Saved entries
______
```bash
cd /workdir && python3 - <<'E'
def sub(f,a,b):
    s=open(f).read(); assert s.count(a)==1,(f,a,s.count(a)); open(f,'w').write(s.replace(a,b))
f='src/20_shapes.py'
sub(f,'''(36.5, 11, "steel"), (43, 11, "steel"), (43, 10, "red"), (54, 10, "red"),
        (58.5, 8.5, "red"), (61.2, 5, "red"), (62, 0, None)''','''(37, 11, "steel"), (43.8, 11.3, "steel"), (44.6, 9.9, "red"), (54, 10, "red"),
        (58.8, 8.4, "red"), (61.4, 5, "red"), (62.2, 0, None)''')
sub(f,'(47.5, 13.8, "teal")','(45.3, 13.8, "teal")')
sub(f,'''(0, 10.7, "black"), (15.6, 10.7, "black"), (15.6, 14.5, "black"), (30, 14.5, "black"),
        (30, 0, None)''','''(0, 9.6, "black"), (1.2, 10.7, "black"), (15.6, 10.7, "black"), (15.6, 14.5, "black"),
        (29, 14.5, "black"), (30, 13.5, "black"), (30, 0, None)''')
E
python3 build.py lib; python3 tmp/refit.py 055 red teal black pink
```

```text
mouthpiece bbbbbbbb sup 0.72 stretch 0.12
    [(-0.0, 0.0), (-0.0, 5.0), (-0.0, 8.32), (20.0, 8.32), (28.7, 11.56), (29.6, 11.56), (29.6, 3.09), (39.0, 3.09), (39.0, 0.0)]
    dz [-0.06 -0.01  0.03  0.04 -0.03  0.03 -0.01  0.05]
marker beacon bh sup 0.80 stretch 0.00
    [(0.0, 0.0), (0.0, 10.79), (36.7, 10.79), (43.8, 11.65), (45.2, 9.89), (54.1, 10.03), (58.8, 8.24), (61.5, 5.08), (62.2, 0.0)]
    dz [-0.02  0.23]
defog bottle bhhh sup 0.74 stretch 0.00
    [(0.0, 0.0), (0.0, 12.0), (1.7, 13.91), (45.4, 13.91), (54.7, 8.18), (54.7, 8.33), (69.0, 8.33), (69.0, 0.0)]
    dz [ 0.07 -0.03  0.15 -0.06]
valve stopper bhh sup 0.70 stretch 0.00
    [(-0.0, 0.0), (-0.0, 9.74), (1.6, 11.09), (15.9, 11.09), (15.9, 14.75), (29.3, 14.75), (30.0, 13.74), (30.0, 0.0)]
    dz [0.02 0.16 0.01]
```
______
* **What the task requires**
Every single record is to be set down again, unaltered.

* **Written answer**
```bash
cd /workdir && python3 - <<'E'
def sub(f,a,b):
    s=open(f).read(); assert s.count(a)==1,(f,a,s.count(a)); open(f,'w').write(s.replace(a,b))
f='src/20_shapes.py'
sub(f,'''(36.5, 11, "steel"), (43, 11, "steel"), (43, 10, "red"), (54, 10, "red"),
        (58.5, 8.5, "red"), (61.2, 5, "red"), (62, 0, None)''','''(37, 11, "steel"), (43.8, 11.3, "steel"), (44.6, 9.9, "red"), (54, 10, "red"),
        (58.8, 8.4, "red"), (61.4, 5, "red"), (62.2, 0, None)''')
sub(f,'(47.5, 13.8, "teal")','(45.3, 13.8, "teal")')
sub(f,'''(0, 10.7, "black"), (15.6, 10.7, "black"), (15.6, 14.5, "black"), (30, 14.5, "black"),
        (30, 0, None)''','''(0, 9.6, "black"), (1.2, 10.7, "black"), (15.6, 10.7, "black"), (15.6, 14.5, "black"),
        (29, 14.5, "black"), (30, 13.5, "black"), (30, 0, None)''')
E
python3 build.py lib; python3 tmp/refit.py 055 red teal black pink
```

```text
mouthpiece bbbbbbbb sup 0.72 stretch 0.12
    [(-0.0, 0.0), (-0.0, 5.0), (-0.0, 8.32), (20.0, 8.32), (28.7, 11.56), (29.6, 11.56), (29.6, 3.09), (39.0, 3.09), (39.0, 0.0)]
    dz [-0.06 -0.01  0.03  0.04 -0.03  0.03 -0.01  0.05]
marker beacon bh sup 0.80 stretch 0.00
    [(0.0, 0.0), (0.0, 10.79), (36.7, 10.79), (43.8, 11.65), (45.2, 9.89), (54.1, 10.03), (58.8, 8.24), (61.5, 5.08), (62.2, 0.0)]
    dz [-0.02  0.23]
defog bottle bhhh sup 0.74 stretch 0.00
    [(0.0, 0.0), (0.0, 12.0), (1.7, 13.91), (45.4, 13.91), (54.7, 8.18), (54.7, 8.33), (69.0, 8.33), (69.0, 0.0)]
    dz [ 0.07 -0.03  0.15 -0.06]
valve stopper bhh sup 0.70 stretch 0.00
    [(-0.0, 0.0), (-0.0, 9.74), (1.6, 11.09), (15.9, 11.09), (15.9, 14.75), (29.3, 14.75), (30.0, 13.74), (30.0, 0.0)]
    dz [0.02 0.16 0.01]
```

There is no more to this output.